I do in the short term, but one of the things I love about Catholicism is that it's very old. I take a longer view. Are things more daunting than they were in the mid-19th century? In the Dark Ages? Is it as daunting as having a second pope at Avignon? I don’t think so. The hope of the Christian faith is not rooted in any short-term conquest of the material world, but in the fact that it is true, and over the long term, with various fits and starts, things will work out.
When pressed on how his faith might affect his politics, Vance indicated his views "are pretty aligned with Catholic social teaching."
This appears to have helped inform his economic populism.
'Yet I couldn't shake the feeling that if I converted I would no longer be my grandmother's grandson.'
Vance hit on a theme in the interview that has also been explored by other past speakers at the National Conservatism conference, including First Things editor R.R. Reno and Notre Dame professor Patrick Deneen: that the Cold War fusion between libertarians and social conservatives, which long defined the Republican Party, did not particularly benefit the latter.
"Part of social conservatism’s challenge for viability in the 21st century is that it can’t just be about issues like abortion, but it has to have a broader vision of political economy, and the common good," said Vance.
Vance indicated in a 2020 op-ed for the Lamp that he often wonders what his grandmother "would have thought about her grandson becoming a Catholic."
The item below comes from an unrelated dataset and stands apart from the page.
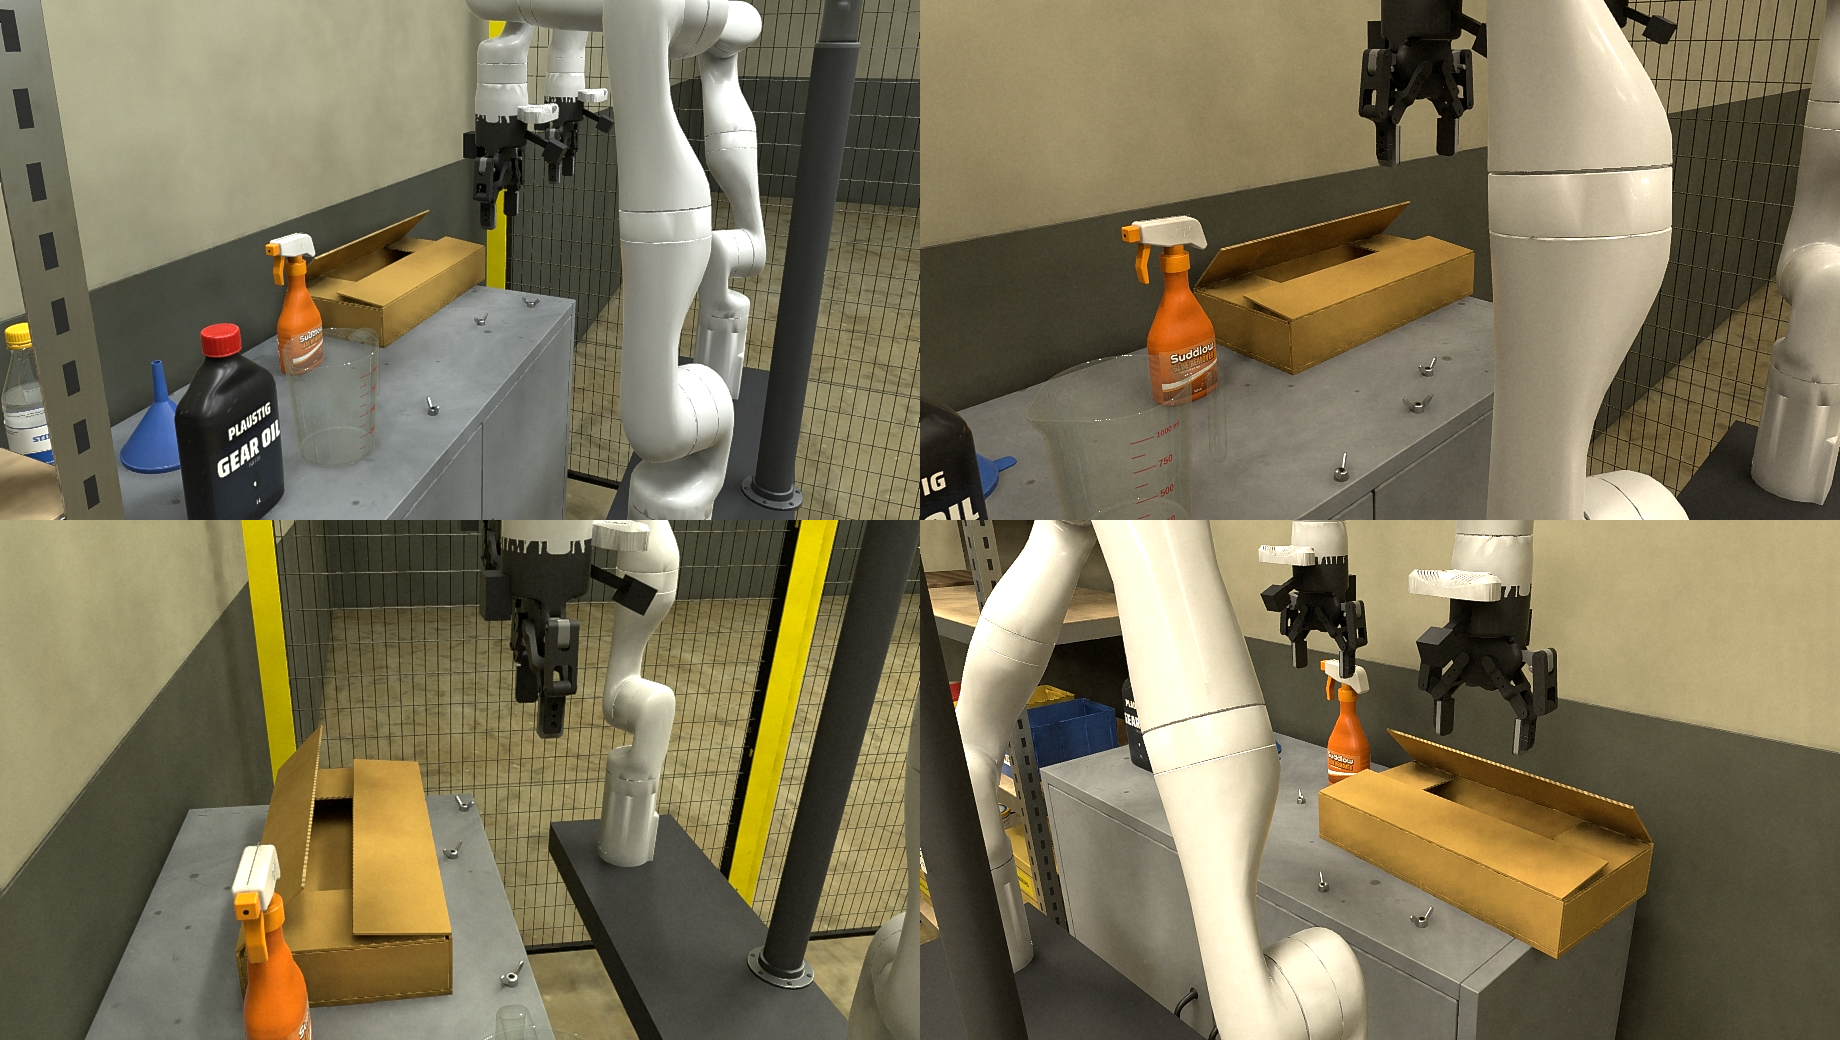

She was a woman of deep, but completely de-institutionalized, faith. She loved Billy Graham and Donald Ison, a preacher from her home in southeastern Kentucky. But she loathed 'organized religion.' She often wondered aloud how the simple message of sin, redemption, and grace had given way to the televangelists on our early 1990s Ohio TV screen. 'These people are all crooks and perverts,' she told me. 'All they want is money.' But she watched them anyway, and they were the closest she usually came to regular church service, at least in Ohio.
Growing up with "Mamaw," Vance indicated he was left with the distinct impression that "Catholics worshipped Mary," "rejected the legitimacy of Scripture," and would have the anti-Christ amongst their ranks.
Catholics didn't, it turned out, worship Mary. Their acceptance of both scriptural and traditional authority slowly appeared to me as wisdom, as I watched too many of my friends struggle with what a given passage of Scripture could possibly mean. I even began to acquire a sense that Catholicism possessed a historical continuity with the Church Fathers — indeed, with Christ Himself — that the unchurched religion of my upbringing couldn't match. Yet I couldn't shake the feeling that if I converted I would no longer be my grandmother's grandson.
He later determined, however, that "Catholicism [was] the closest expression of her kind of Christianity: obsessed with virtue, but cognizant of the fact that virtue is formed in the context of a broader community; sympathetic with the meek and poor of the world without treating them primarily as victims; protective of children and families and with the things necessary to ensure they thrive. And above all: a faith centered around a Christ who demands perfection of us even as He loves unconditionally and forgives easily."
Sohrab Ahmari, who similarly interviewed Vance earlier this year, recently told the National Catholic Register that Vance, poised to potentially become the second-ever American Catholic vice president, is "very open and proud about his faith, but it's not that gross over-piety that's kind of fake."